5.1.2 Road, rail, and waterways infrastructure

Construction minerals are found mainly in the largest stock, infrastructure. Figure 1 shows the distribution of the minerals over the different parts of the infrastructure system.

Details are in the caption following the image — **FIGURE 1**
Open in figure viewer PowerPoint

In-use stocks of materials in road, rail, and waterways infrastructure, the Netherlands, ca. 2020, in metric tons. Underlying data for this figure can be found in the spreadsheet belonging to Supporting Information S4.

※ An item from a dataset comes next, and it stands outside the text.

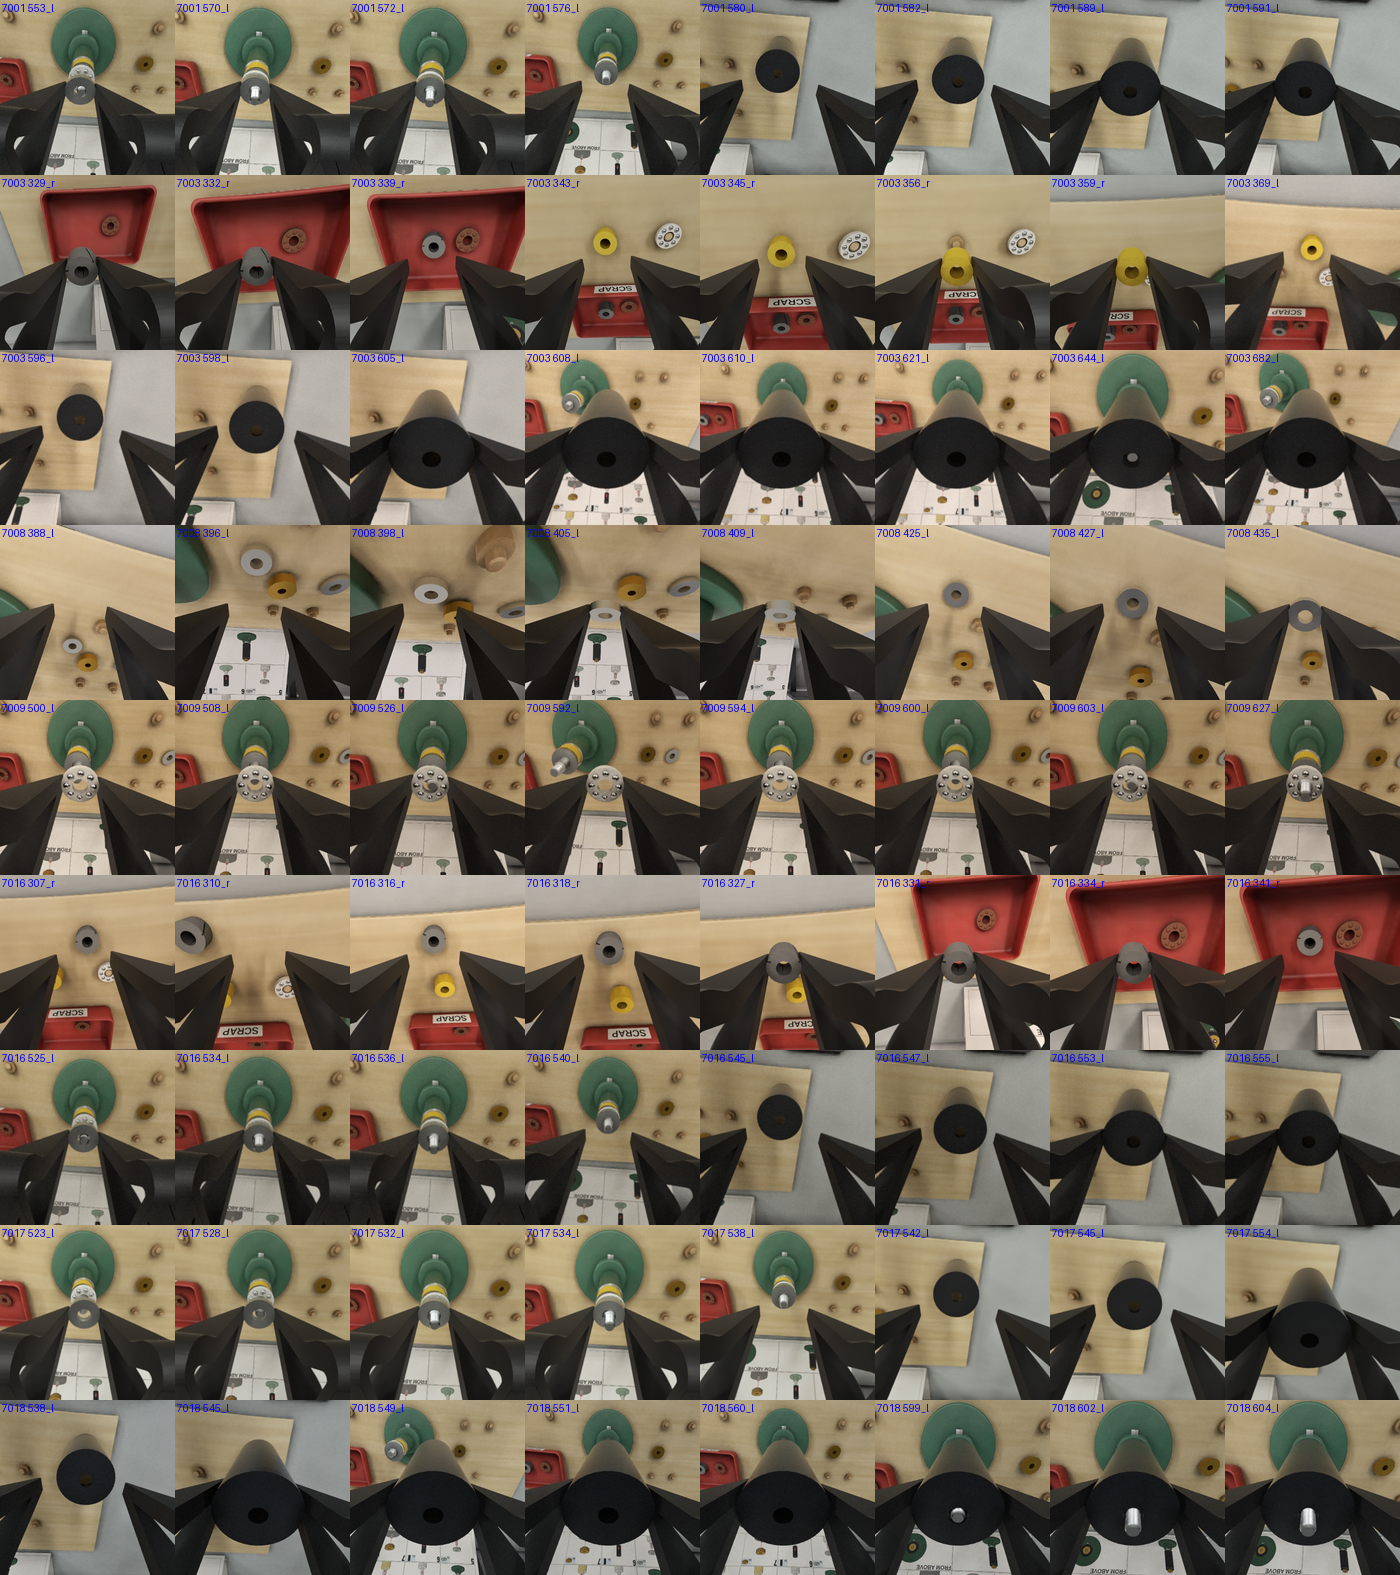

Most materials are present in roads; the second are coastal defense structures. This last number is probably going to increase in the coming years as the sea level rises. While sand is an abundant material, it is increasingly identified with supply problems and ecosystem damage and might become a “critical material” before long (Wang et al., 2024). This stock is also an interesting one from a management point of view: the infrastructure elements are in the hands of only a few actors, these actors are mostly linked to the government, and the resources mostly come from within the country. This makes it a promising case to experiment with the organization of the mining of this huge urban mine.

5.1.3 Buildings

The second largest stock is found in buildings. There is somewhat more variety in the composition of this stock. Not just minerals-based construction materials, but also metals and biobased materials are included here. Figure 2 shows this.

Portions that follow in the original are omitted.